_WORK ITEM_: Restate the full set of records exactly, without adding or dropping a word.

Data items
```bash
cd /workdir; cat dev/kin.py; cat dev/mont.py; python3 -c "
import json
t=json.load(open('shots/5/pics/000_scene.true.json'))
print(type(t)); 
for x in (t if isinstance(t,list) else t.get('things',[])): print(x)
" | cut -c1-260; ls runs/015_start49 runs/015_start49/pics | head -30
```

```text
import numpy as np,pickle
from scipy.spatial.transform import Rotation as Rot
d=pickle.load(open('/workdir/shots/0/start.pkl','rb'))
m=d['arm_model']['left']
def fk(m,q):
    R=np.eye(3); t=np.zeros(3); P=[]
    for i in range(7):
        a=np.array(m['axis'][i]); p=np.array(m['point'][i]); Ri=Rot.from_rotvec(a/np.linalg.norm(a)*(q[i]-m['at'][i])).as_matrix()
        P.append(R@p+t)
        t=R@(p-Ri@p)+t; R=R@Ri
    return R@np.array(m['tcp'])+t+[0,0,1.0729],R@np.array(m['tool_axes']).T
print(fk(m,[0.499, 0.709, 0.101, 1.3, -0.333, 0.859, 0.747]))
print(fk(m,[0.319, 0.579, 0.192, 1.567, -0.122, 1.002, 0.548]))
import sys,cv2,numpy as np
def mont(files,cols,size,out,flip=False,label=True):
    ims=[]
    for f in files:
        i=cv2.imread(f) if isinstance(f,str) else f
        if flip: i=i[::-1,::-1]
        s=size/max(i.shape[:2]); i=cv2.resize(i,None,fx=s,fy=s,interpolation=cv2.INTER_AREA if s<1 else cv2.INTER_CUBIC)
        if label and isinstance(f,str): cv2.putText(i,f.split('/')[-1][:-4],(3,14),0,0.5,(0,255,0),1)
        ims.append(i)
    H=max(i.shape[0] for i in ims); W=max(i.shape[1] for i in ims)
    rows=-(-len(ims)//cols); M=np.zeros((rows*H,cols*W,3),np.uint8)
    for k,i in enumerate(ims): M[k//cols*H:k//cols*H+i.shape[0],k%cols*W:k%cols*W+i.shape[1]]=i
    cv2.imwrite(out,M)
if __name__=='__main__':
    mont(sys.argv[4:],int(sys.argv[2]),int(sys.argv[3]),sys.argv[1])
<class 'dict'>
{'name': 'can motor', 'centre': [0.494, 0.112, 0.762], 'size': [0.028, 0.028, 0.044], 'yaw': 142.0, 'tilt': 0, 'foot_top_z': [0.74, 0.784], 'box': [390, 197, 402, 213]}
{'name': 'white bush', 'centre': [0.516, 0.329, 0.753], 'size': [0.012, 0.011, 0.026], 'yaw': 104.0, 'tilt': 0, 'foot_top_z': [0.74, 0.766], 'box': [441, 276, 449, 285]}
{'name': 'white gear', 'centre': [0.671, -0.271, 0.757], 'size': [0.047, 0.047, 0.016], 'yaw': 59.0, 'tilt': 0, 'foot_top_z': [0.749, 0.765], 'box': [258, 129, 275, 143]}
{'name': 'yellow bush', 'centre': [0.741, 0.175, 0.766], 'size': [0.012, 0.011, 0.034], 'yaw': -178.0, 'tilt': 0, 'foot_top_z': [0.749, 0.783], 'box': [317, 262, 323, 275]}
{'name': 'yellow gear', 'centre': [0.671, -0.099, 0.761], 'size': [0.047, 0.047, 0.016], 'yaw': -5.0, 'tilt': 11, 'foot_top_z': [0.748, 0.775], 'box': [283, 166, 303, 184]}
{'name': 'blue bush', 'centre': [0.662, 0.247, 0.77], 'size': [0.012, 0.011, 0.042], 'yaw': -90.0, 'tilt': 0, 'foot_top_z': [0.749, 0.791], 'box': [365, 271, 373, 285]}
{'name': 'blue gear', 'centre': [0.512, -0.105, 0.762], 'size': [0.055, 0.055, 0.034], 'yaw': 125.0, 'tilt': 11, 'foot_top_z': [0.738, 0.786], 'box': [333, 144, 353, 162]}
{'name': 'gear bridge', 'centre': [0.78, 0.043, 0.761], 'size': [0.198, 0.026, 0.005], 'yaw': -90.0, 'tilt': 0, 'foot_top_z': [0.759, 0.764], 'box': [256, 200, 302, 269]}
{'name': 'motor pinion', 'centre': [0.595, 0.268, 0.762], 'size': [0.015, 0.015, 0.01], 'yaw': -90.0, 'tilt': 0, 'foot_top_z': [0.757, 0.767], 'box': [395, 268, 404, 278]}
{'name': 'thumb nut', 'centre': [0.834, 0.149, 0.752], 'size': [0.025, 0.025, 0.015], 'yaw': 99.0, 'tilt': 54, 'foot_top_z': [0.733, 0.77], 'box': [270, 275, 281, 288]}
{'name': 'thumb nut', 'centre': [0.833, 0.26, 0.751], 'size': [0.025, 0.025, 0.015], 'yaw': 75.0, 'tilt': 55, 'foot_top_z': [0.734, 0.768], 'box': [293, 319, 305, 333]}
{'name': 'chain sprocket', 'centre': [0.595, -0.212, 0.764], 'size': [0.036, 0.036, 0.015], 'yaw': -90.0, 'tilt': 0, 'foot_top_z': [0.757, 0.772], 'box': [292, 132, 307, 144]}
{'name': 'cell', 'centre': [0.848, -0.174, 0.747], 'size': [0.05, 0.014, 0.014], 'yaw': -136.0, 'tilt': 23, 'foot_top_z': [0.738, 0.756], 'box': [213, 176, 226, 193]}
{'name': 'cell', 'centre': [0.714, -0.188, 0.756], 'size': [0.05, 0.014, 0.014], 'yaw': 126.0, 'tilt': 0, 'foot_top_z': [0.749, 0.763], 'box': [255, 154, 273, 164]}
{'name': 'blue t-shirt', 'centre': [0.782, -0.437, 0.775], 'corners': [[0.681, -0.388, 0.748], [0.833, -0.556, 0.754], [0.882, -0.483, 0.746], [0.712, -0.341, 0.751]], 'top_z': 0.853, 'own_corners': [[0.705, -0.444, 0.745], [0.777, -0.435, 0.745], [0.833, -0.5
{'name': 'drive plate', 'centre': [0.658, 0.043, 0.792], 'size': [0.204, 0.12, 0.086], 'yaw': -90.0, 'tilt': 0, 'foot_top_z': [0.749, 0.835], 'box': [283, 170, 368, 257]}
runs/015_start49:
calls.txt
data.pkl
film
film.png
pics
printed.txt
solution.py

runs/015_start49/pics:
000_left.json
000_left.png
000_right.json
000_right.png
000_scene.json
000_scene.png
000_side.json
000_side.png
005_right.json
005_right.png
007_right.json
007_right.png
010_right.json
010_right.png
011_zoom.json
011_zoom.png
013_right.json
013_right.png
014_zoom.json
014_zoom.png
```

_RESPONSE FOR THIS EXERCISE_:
```bash
cd /workdir; cat dev/kin.py; cat dev/mont.py; python3 -c "
import json
t=json.load(open('shots/5/pics/000_scene.true.json'))
print(type(t)); 
for x in (t if isinstance(t,list) else t.get('things',[])): print(x)
" | cut -c1-260; ls runs/015_start49 runs/015_start49/pics | head -30
```

```text
import numpy as np,pickle
from scipy.spatial.transform import Rotation as Rot
d=pickle.load(open('/workdir/shots/0/start.pkl','rb'))
m=d['arm_model']['left']
def fk(m,q):
    R=np.eye(3); t=np.zeros(3); P=[]
    for i in range(7):
        a=np.array(m['axis'][i]); p=np.array(m['point'][i]); Ri=Rot.from_rotvec(a/np.linalg.norm(a)*(q[i]-m['at'][i])).as_matrix()
        P.append(R@p+t)
        t=R@(p-Ri@p)+t; R=R@Ri
    return R@np.array(m['tcp'])+t+[0,0,1.0729],R@np.array(m['tool_axes']).T
print(fk(m,[0.499, 0.709, 0.101, 1.3, -0.333, 0.859, 0.747]))
print(fk(m,[0.319, 0.579, 0.192, 1.567, -0.122, 1.002, 0.548]))
import sys,cv2,numpy as np
def mont(files,cols,size,out,flip=False,label=True):
    ims=[]
    for f in files:
        i=cv2.imread(f) if isinstance(f,str) else f
        if flip: i=i[::-1,::-1]
        s=size/max(i.shape[:2]); i=cv2.resize(i,None,fx=s,fy=s,interpolation=cv2.INTER_AREA if s<1 else cv2.INTER_CUBIC)
        if label and isinstance(f,str): cv2.putText(i,f.split('/')[-1][:-4],(3,14),0,0.5,(0,255,0),1)
        ims.append(i)
    H=max(i.shape[0] for i in ims); W=max(i.shape[1] for i in ims)
    rows=-(-len(ims)//cols); M=np.zeros((rows*H,cols*W,3),np.uint8)
    for k,i in enumerate(ims): M[k//cols*H:k//cols*H+i.shape[0],k%cols*W:k%cols*W+i.shape[1]]=i
    cv2.imwrite(out,M)
if __name__=='__main__':
    mont(sys.argv[4:],int(sys.argv[2]),int(sys.argv[3]),sys.argv[1])
<class 'dict'>
{'name': 'can motor', 'centre': [0.494, 0.112, 0.762], 'size': [0.028, 0.028, 0.044], 'yaw': 142.0, 'tilt': 0, 'foot_top_z': [0.74, 0.784], 'box': [390, 197, 402, 213]}
{'name': 'white bush', 'centre': [0.516, 0.329, 0.753], 'size': [0.012, 0.011, 0.026], 'yaw': 104.0, 'tilt': 0, 'foot_top_z': [0.74, 0.766], 'box': [441, 276, 449, 285]}
{'name': 'white gear', 'centre': [0.671, -0.271, 0.757], 'size': [0.047, 0.047, 0.016], 'yaw': 59.0, 'tilt': 0, 'foot_top_z': [0.749, 0.765], 'box': [258, 129, 275, 143]}
{'name': 'yellow bush', 'centre': [0.741, 0.175, 0.766], 'size': [0.012, 0.011, 0.034], 'yaw': -178.0, 'tilt': 0, 'foot_top_z': [0.749, 0.783], 'box': [317, 262, 323, 275]}
{'name': 'yellow gear', 'centre': [0.671, -0.099, 0.761], 'size': [0.047, 0.047, 0.016], 'yaw': -5.0, 'tilt': 11, 'foot_top_z': [0.748, 0.775], 'box': [283, 166, 303, 184]}
{'name': 'blue bush', 'centre': [0.662, 0.247, 0.77], 'size': [0.012, 0.011, 0.042], 'yaw': -90.0, 'tilt': 0, 'foot_top_z': [0.749, 0.791], 'box': [365, 271, 373, 285]}
{'name': 'blue gear', 'centre': [0.512, -0.105, 0.762], 'size': [0.055, 0.055, 0.034], 'yaw': 125.0, 'tilt': 11, 'foot_top_z': [0.738, 0.786], 'box': [333, 144, 353, 162]}
{'name': 'gear bridge', 'centre': [0.78, 0.043, 0.761], 'size': [0.198, 0.026, 0.005], 'yaw': -90.0, 'tilt': 0, 'foot_top_z': [0.759, 0.764], 'box': [256, 200, 302, 269]}
{'name': 'motor pinion', 'centre': [0.595, 0.268, 0.762], 'size': [0.015, 0.015, 0.01], 'yaw': -90.0, 'tilt': 0, 'foot_top_z': [0.757, 0.767], 'box': [395, 268, 404, 278]}
{'name': 'thumb nut', 'centre': [0.834, 0.149, 0.752], 'size': [0.025, 0.025, 0.015], 'yaw': 99.0, 'tilt': 54, 'foot_top_z': [0.733, 0.77], 'box': [270, 275, 281, 288]}
{'name': 'thumb nut', 'centre': [0.833, 0.26, 0.751], 'size': [0.025, 0.025, 0.015], 'yaw': 75.0, 'tilt': 55, 'foot_top_z': [0.734, 0.768], 'box': [293, 319, 305, 333]}
{'name': 'chain sprocket', 'centre': [0.595, -0.212, 0.764], 'size': [0.036, 0.036, 0.015], 'yaw': -90.0, 'tilt': 0, 'foot_top_z': [0.757, 0.772], 'box': [292, 132, 307, 144]}
{'name': 'cell', 'centre': [0.848, -0.174, 0.747], 'size': [0.05, 0.014, 0.014], 'yaw': -136.0, 'tilt': 23, 'foot_top_z': [0.738, 0.756], 'box': [213, 176, 226, 193]}
{'name': 'cell', 'centre': [0.714, -0.188, 0.756], 'size': [0.05, 0.014, 0.014], 'yaw': 126.0, 'tilt': 0, 'foot_top_z': [0.749, 0.763], 'box': [255, 154, 273, 164]}
{'name': 'blue t-shirt', 'centre': [0.782, -0.437, 0.775], 'corners': [[0.681, -0.388, 0.748], [0.833, -0.556, 0.754], [0.882, -0.483, 0.746], [0.712, -0.341, 0.751]], 'top_z': 0.853, 'own_corners': [[0.705, -0.444, 0.745], [0.777, -0.435, 0.745], [0.833, -0.5
{'name': 'drive plate', 'centre': [0.658, 0.043, 0.792], 'size': [0.204, 0.12, 0.086], 'yaw': -90.0, 'tilt': 0, 'foot_top_z': [0.749, 0.835], 'box': [283, 170, 368, 257]}
runs/015_start49:
calls.txt
data.pkl
film
film.png
pics
printed.txt
solution.py

runs/015_start49/pics:
000_left.json
000_left.png
000_right.json
000_right.png
000_scene.json
000_scene.png
000_side.json
000_side.png
005_right.json
005_right.png
007_right.json
007_right.png
010_right.json
010_right.png
011_zoom.json
011_zoom.png
013_right.json
013_right.png
014_zoom.json
014_zoom.png
```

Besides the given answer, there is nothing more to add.